Police are looking into the anti-Semitic graffiti and arson, which was discovered along Ocean Parkway near Avenue I in Midwood, a predominantly Jewish area.

"It's unbelievable someone could get away with this in the middle of Ocean Parkway," said Baruch Levy, who lives nearby.

Ellen Shalom is a friend of one family that lives directly in front of where the crimes occurred.

"It's just horrible," she said.

A number of benches were also covered with swastikas and other hate graffiti, officials said.

Mayor Bloomberg said in a statement that the hate crimes task force "is actively investigating the twisted person or people" involved."

"This kind of hateful act has no place in the freest city in the freest country in the world," he added.

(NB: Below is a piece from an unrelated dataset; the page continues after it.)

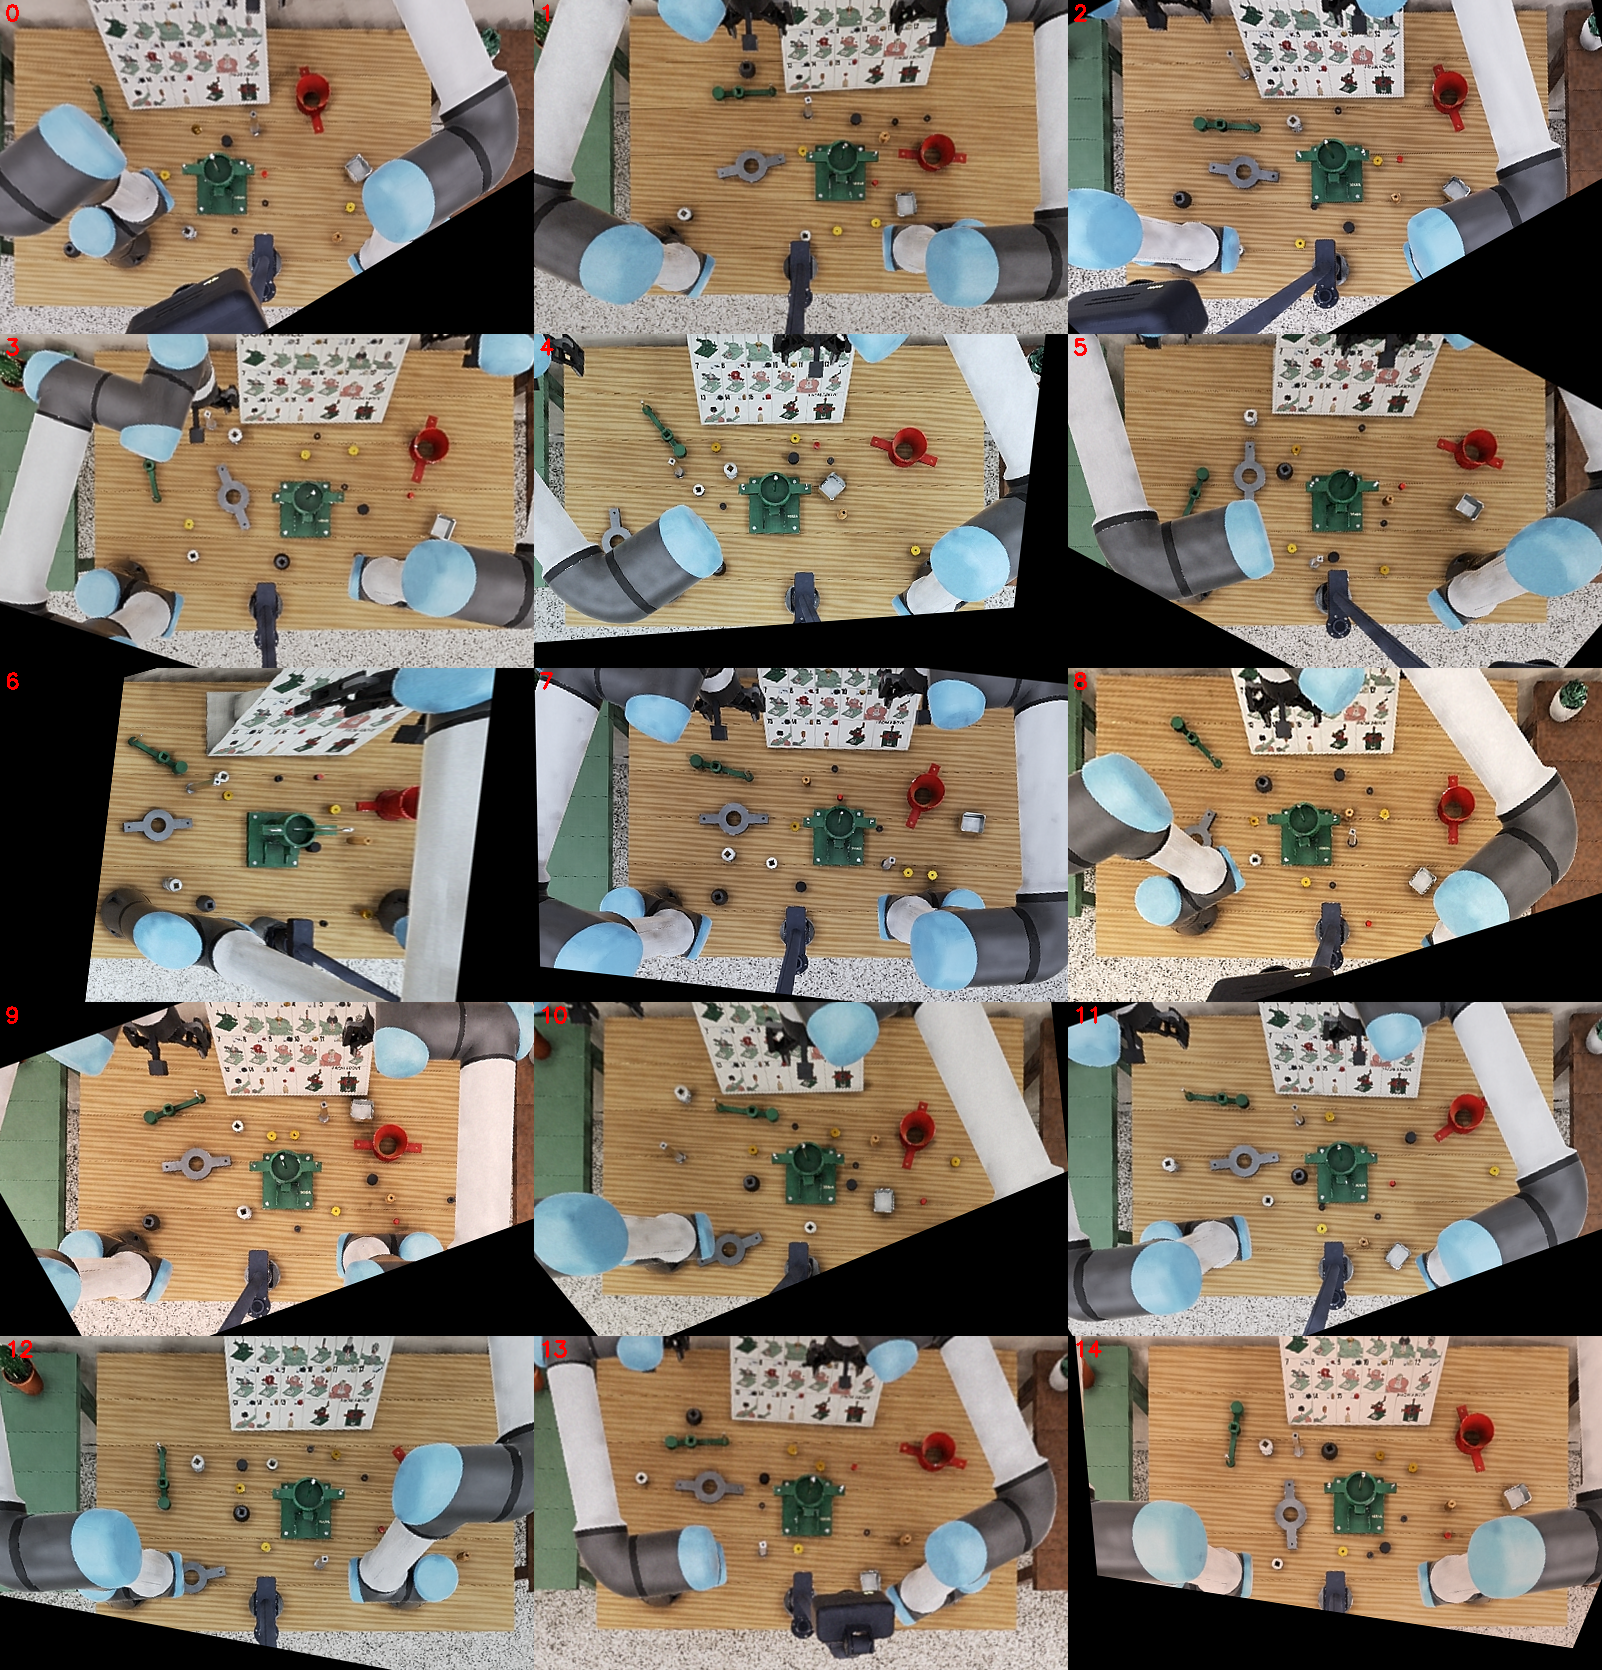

Thursday was the 73rd anniversary of Kristallnacht, the Nazis' 1938 anti-Jewish attack that left 91 Jews dead, damaged more than 1,000 synagogues and destroyed thousands of Jewish businesses.

The Anti-Defamation League is offering a $4,000 reward for information leading to the arrest and conviction of the perpetrators.

“The Nazi imagery and the burning of cars in a predominantly Jewish neighborhood is a chilling echo of a troubling past," said Ron Meier, ADL New York regional director.

Public Advocate Bill de Blasio said in a statement that the crimes represent "a truly hateful act of prejudice."

"That it took place on the anniversary of Kristallnacht leaves no doubt that this attack is a hate crime in every sense," he added.

Also Friday, police made an arrest in a separate swastika incident in Queens where several were discovered on a synagogue, church and library.